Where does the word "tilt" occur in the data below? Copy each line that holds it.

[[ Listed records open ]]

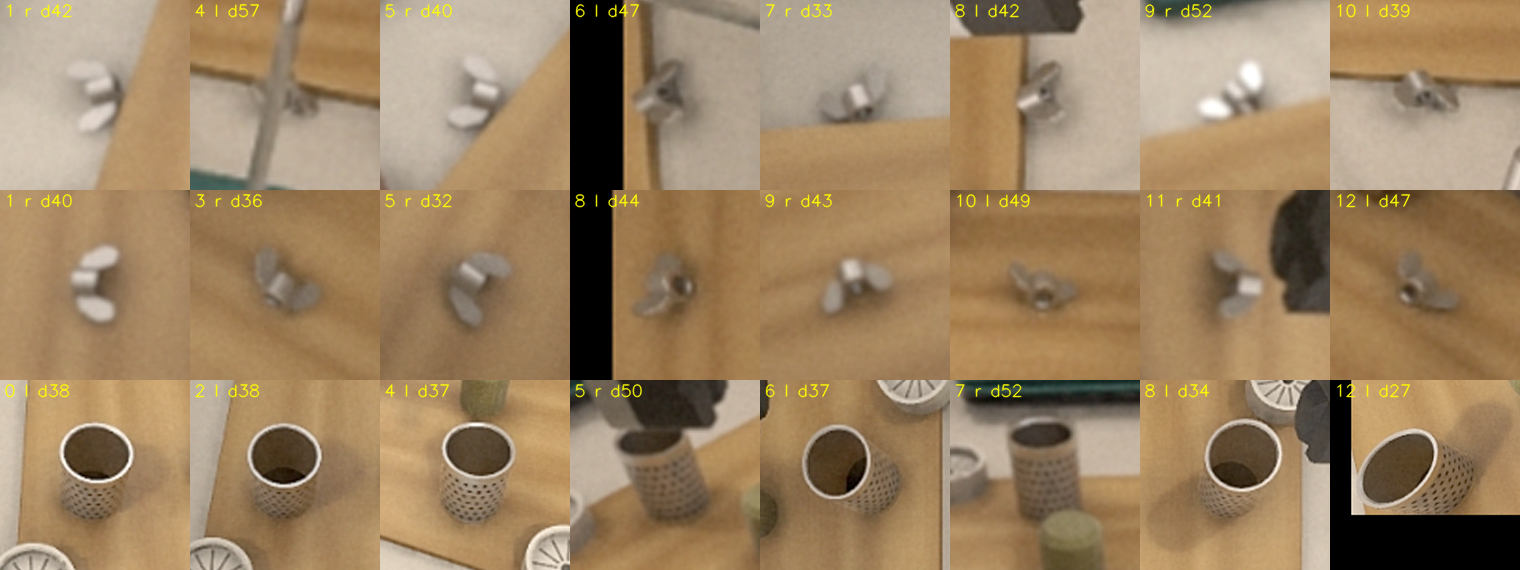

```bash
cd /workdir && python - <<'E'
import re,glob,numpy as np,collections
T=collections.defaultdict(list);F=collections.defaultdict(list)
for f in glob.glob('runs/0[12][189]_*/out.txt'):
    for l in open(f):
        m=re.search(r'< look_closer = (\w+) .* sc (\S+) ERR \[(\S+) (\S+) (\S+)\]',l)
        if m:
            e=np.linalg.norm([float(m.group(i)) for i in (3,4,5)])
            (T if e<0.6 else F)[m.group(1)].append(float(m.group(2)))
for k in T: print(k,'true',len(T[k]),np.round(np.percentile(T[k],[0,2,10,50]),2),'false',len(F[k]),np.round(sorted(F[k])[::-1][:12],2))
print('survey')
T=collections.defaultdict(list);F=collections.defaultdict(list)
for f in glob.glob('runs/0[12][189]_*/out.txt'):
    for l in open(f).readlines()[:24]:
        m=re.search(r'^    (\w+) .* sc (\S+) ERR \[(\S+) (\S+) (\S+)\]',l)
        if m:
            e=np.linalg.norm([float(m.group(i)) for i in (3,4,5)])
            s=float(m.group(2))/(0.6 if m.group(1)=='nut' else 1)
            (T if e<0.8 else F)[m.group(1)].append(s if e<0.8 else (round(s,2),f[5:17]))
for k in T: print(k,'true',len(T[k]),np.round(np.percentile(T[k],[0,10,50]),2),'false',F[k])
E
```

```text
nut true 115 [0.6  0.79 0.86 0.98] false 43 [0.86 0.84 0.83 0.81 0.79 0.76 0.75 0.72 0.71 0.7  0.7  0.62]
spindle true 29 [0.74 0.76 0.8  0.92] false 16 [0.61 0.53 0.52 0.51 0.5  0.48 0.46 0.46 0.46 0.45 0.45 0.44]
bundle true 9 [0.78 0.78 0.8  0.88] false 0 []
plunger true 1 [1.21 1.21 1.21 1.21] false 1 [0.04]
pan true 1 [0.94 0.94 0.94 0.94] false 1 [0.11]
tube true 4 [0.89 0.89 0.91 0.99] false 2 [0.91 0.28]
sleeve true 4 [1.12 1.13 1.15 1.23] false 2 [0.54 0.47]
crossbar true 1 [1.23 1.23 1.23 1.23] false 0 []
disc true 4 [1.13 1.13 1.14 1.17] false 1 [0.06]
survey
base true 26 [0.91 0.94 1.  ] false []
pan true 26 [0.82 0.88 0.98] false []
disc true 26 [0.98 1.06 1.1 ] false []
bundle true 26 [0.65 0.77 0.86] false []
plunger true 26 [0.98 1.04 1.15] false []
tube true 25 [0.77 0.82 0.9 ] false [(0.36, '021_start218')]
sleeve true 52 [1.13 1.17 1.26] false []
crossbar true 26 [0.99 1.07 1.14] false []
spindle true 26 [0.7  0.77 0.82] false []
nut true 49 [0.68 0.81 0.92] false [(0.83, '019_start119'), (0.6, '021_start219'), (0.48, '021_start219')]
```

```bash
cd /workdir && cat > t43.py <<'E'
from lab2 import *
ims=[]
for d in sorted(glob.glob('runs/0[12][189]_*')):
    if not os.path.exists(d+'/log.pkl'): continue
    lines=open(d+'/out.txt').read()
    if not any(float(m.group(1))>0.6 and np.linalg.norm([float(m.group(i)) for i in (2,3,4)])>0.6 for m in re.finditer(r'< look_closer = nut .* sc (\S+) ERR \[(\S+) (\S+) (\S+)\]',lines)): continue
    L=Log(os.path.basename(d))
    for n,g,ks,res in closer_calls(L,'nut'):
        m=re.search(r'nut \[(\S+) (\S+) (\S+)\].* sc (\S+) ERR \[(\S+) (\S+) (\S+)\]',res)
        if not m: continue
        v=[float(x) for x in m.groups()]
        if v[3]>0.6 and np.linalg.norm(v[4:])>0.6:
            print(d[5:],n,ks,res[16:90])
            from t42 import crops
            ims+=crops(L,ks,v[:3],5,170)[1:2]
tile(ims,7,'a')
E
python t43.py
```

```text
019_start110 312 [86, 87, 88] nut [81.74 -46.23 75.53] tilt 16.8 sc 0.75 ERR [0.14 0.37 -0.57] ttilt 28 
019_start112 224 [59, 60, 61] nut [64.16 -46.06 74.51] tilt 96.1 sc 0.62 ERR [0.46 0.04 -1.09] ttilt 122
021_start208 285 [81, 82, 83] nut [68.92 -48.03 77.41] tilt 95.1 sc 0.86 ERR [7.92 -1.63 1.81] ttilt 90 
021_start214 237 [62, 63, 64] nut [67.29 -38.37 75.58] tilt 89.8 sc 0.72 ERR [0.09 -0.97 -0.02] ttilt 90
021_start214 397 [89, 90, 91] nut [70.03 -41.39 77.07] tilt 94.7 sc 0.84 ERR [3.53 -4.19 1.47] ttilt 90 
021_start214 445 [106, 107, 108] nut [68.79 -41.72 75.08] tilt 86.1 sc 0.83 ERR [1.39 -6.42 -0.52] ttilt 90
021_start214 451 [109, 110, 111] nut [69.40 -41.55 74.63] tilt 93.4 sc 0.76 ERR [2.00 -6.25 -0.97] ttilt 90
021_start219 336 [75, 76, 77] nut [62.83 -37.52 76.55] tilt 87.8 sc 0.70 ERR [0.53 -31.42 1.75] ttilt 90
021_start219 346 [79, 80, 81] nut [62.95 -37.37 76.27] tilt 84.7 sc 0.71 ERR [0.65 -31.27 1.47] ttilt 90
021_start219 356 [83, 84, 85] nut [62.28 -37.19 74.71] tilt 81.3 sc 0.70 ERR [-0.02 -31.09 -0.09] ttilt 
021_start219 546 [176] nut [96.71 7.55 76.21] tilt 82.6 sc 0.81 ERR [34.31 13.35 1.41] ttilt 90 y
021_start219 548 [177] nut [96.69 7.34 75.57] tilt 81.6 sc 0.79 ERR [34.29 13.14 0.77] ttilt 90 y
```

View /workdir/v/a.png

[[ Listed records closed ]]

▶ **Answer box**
019_start110 312 [86, 87, 88] nut [81.74 -46.23 75.53] tilt 16.8 sc 0.75 ERR [0.14 0.37 -0.57] ttilt 28 
019_start112 224 [59, 60, 61] nut [64.16 -46.06 74.51] tilt 96.1 sc 0.62 ERR [0.46 0.04 -1.09] ttilt 122
021_start208 285 [81, 82, 83] nut [68.92 -48.03 77.41] tilt 95.1 sc 0.86 ERR [7.92 -1.63 1.81] ttilt 90 
021_start214 237 [62, 63, 64] nut [67.29 -38.37 75.58] tilt 89.8 sc 0.72 ERR [0.09 -0.97 -0.02] ttilt 90
021_start214 397 [89, 90, 91] nut [70.03 -41.39 77.07] tilt 94.7 sc 0.84 ERR [3.53 -4.19 1.47] ttilt 90 
021_start214 445 [106, 107, 108] nut [68.79 -41.72 75.08] tilt 86.1 sc 0.83 ERR [1.39 -6.42 -0.52] ttilt 90
021_start214 451 [109, 110, 111] nut [69.40 -41.55 74.63] tilt 93.4 sc 0.76 ERR [2.00 -6.25 -0.97] ttilt 90
021_start219 336 [75, 76, 77] nut [62.83 -37.52 76.55] tilt 87.8 sc 0.70 ERR [0.53 -31.42 1.75] ttilt 90
021_start219 346 [79, 80, 81] nut [62.95 -37.37 76.27] tilt 84.7 sc 0.71 ERR [0.65 -31.27 1.47] ttilt 90
021_start219 356 [83, 84, 85] nut [62.28 -37.19 74.71] tilt 81.3 sc 0.70 ERR [-0.02 -31.09 -0.09] ttilt 
021_start219 546 [176] nut [96.71 7.55 76.21] tilt 82.6 sc 0.81 ERR [34.31 13.35 1.41] ttilt 90 y
021_start219 548 [177] nut [96.69 7.34 75.57] tilt 81.6 sc 0.79 ERR [34.29 13.14 0.77] ttilt 90 y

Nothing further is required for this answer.